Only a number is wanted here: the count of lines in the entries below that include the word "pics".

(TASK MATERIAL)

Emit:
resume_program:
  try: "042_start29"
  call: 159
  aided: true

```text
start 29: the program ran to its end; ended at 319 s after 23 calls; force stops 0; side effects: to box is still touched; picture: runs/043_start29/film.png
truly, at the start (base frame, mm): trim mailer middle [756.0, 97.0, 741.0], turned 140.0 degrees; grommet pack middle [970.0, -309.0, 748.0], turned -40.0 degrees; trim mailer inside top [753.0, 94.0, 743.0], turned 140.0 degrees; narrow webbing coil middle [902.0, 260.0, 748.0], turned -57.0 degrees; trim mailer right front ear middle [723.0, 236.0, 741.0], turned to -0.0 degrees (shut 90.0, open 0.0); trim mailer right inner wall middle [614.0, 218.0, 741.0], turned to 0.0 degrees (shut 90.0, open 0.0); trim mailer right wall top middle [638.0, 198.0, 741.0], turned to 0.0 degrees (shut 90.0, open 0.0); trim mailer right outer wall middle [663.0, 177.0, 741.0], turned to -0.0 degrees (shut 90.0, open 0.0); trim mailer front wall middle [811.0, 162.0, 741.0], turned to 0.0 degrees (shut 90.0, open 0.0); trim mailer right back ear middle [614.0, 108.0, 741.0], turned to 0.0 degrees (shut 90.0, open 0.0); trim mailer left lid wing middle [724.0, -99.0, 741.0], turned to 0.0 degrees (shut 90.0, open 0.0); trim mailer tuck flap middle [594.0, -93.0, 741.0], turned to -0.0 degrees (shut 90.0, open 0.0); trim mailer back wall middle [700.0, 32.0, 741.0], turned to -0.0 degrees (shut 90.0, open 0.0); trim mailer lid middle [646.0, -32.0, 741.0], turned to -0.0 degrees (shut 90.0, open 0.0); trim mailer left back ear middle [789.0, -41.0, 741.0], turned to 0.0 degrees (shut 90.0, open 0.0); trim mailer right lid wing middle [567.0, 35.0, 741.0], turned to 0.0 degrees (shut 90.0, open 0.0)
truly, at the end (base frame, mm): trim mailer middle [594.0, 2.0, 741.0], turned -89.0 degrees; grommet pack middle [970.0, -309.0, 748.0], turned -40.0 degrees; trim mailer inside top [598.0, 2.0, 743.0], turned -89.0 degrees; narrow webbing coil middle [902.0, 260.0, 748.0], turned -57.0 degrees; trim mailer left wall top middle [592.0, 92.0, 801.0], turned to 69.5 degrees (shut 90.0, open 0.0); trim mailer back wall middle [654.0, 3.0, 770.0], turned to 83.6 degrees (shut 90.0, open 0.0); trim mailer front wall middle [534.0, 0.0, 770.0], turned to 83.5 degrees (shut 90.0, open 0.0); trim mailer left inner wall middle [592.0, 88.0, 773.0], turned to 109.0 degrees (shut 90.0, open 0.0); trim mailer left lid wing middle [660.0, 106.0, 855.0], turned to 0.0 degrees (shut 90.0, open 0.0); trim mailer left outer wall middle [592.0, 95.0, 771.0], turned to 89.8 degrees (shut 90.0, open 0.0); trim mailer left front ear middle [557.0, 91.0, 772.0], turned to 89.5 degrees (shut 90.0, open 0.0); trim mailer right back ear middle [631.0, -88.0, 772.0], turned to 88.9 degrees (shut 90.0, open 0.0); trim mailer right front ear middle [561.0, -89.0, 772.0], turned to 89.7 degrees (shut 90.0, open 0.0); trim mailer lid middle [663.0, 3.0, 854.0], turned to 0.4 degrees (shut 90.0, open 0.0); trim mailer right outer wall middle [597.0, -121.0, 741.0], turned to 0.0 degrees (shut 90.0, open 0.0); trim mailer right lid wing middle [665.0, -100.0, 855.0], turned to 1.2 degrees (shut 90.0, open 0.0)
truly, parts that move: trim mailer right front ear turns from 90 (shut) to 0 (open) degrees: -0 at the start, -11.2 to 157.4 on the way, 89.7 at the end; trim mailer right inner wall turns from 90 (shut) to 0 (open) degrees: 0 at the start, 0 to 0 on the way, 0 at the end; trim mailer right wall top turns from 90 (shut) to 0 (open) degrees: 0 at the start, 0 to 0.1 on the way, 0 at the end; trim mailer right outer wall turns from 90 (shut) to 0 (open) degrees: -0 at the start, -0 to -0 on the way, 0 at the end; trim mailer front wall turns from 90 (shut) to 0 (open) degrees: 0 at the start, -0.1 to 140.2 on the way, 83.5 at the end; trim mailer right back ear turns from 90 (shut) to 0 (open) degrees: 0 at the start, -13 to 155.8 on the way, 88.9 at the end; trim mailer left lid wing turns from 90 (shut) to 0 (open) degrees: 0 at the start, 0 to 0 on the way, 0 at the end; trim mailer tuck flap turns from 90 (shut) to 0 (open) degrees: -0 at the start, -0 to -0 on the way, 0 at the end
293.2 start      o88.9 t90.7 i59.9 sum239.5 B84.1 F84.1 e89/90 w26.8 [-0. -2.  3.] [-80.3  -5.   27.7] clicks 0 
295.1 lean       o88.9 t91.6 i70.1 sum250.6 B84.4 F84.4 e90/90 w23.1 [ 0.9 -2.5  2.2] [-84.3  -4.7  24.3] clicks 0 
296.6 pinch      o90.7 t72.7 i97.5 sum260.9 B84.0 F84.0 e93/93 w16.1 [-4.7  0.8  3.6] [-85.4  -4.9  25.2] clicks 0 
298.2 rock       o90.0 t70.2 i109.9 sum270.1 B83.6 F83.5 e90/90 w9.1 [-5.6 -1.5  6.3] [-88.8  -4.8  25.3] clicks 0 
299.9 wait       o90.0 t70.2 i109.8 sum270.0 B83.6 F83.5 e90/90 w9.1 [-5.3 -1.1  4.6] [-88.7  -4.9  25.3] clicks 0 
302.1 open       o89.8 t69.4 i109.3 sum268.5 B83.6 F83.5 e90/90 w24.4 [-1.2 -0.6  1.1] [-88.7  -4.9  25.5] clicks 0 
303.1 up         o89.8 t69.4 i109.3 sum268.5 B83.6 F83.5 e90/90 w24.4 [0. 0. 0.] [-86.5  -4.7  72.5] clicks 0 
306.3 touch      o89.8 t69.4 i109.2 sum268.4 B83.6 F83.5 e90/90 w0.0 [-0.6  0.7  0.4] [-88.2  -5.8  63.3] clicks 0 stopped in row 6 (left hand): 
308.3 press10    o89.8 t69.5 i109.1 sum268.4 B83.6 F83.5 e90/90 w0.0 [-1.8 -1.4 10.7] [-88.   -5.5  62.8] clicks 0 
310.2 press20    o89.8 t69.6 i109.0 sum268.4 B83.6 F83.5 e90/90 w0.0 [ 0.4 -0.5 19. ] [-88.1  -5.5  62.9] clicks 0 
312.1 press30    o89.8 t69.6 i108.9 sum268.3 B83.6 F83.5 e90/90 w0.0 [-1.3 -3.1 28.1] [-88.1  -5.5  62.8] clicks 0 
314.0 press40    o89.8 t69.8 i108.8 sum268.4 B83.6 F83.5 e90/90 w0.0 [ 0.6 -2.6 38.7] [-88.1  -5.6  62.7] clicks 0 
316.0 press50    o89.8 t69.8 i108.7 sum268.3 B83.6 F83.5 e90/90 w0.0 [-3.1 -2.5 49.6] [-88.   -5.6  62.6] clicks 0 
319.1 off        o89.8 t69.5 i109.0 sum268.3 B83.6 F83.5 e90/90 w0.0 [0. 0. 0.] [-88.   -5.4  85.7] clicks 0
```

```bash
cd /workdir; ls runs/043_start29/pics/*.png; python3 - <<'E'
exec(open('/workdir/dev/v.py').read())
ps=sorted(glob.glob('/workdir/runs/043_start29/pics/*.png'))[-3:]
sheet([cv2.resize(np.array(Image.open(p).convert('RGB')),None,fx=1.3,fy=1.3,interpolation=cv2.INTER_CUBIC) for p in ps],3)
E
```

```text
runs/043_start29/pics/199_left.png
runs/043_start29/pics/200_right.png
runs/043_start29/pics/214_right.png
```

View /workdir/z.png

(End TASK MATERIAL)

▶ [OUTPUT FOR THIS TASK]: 5